Now imagine that you wrote a detailed guide on reupholstering Victorian chairs, and optimized it for primary and secondary long-tail keywords on the topic (reupholster vintage chair, reproduction Victorian fabrics, DIY reupholster Victorian chair, for example). Visualize the person who searches for that hyper-specific information and compare it to the person who searches for “antique furniture restoration,” and think about the needs and passions of each.
Your upholstery guide will definitely satisfy the needs of pretty much everyone who searched for those keywords. If you’ve linked to other valuable content on your site, such as your product page for reproduction fabrics, your video tutorial on how to measure and cut upholstery fabric, and your before-and-after gallery of reupholstered chairs, your visitor will stay on your site for a long time, interacting with several pages. He’ll probably even sign up for your email newsletter, or failing that, give up his email address in exchange for your ebook on finding hidden treasures at estate sales.
In short, he’ll become a committed member of your online audience, a return visitor and potential brand advocate who shares your content with like-minded friends in his social network.
If you’re a local small business, your most committed audience might well be with customers in your geographic location. To expand your local audience, incorporate your location in blog post titles and headings within your online content. Be sure to publish content that describes your area and ties you to your community; blog about the local high school sports teams, for example, or the dog show at the park across the street.

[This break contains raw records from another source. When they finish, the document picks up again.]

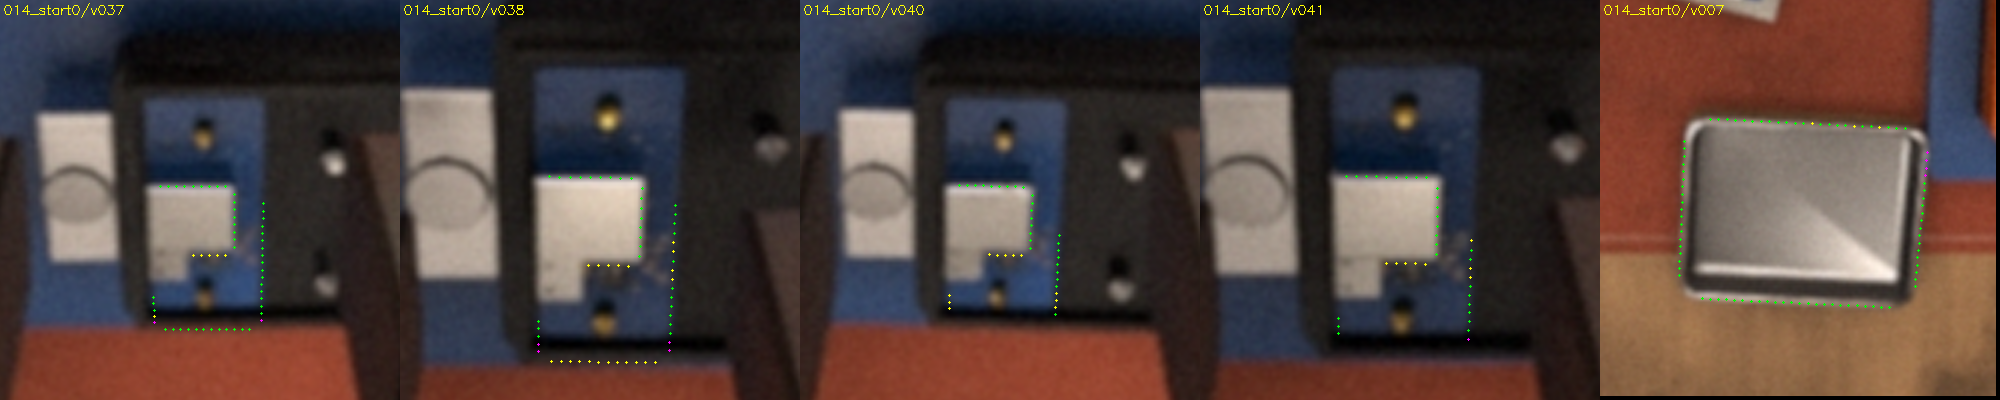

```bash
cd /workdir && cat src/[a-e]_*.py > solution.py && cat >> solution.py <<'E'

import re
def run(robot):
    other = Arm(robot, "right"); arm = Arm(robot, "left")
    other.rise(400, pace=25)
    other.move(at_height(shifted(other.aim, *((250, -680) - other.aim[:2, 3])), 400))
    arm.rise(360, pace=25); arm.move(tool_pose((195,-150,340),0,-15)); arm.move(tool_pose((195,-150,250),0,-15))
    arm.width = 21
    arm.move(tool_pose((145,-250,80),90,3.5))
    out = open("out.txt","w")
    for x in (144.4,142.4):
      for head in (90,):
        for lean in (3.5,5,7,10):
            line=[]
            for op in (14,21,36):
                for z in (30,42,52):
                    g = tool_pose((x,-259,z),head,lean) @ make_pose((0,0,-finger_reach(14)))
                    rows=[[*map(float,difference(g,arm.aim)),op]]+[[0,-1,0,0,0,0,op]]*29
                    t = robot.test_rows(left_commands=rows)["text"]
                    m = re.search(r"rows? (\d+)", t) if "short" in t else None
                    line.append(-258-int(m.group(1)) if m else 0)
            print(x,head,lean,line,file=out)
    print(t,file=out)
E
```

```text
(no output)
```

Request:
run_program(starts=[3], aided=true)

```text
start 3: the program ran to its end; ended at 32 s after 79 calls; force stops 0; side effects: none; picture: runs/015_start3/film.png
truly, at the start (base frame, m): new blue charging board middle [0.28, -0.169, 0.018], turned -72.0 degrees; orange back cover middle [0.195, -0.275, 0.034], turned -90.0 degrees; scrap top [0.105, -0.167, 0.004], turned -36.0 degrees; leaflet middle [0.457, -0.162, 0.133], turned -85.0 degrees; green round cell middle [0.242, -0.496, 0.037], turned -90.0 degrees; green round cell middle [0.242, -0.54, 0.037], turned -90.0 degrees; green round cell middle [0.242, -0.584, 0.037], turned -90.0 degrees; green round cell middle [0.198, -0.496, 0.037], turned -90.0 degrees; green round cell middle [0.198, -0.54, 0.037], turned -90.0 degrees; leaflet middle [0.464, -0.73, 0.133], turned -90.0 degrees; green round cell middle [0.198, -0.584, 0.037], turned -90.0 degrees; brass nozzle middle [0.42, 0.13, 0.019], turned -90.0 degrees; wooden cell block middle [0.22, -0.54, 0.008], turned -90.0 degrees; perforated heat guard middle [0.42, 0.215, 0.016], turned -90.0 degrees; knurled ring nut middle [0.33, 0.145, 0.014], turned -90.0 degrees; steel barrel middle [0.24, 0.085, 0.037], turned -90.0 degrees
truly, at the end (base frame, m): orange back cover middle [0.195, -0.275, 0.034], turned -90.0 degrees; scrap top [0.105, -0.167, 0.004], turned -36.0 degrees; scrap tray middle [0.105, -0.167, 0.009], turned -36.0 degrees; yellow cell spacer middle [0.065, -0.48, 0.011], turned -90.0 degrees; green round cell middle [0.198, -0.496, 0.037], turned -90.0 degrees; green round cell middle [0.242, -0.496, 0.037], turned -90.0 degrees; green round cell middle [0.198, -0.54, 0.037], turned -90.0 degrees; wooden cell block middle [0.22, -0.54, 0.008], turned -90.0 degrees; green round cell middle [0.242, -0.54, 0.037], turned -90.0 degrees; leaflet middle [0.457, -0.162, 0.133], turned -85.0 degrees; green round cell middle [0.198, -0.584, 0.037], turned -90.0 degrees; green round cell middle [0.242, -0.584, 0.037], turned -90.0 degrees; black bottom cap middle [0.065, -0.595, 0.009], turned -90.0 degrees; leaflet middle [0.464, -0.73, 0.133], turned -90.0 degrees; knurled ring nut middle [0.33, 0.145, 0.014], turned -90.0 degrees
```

These cues will help search engine crawlers identify you as a local business and boost your local search results, helping you attract a more engaged local audience.
The bottom line? A thoughtful approach to organic search is your best friend in finding and attracting an engaged audience who will help you grow your brand.
Image via Hootsuite
If you’re doing your job publishing interesting and useful content, you should expect (and encourage!) comments and feedback. Take the time to respond to relevant comments and engage with your most active readers. If someone in your audience asks for more information about a specific topic, and it’s within your skill set to deliver it, publish a blog post or article that answers their questions. These personal interactions go a long way toward building sticky followers.
The same goes with your social media followers—you should respond to direct questions, comments, and mentions in a timely manner. Monitor your social media accounts regularly throughout the day; you can use some of the social media monitoring tools to help you stay on top of your mentions.
While it’s always more rewarding to engage with your fans and positive mentions, it’s extremely important to make timely responses to your negative comments, as well. Social media is a very public platform, and how you handle your hecklers and detractors is just as important as your interactions with your satisfied followers.
In the end, building a committed online audience really comes down to understanding what interests and excites your readers, and publishing unique and valuable content that addresses them. Whether your readers come to you for information, expertise, or a novel take on the human condition, they’ll come back again and again, bringing others in their social network with them, as long as you’re meeting their expectations.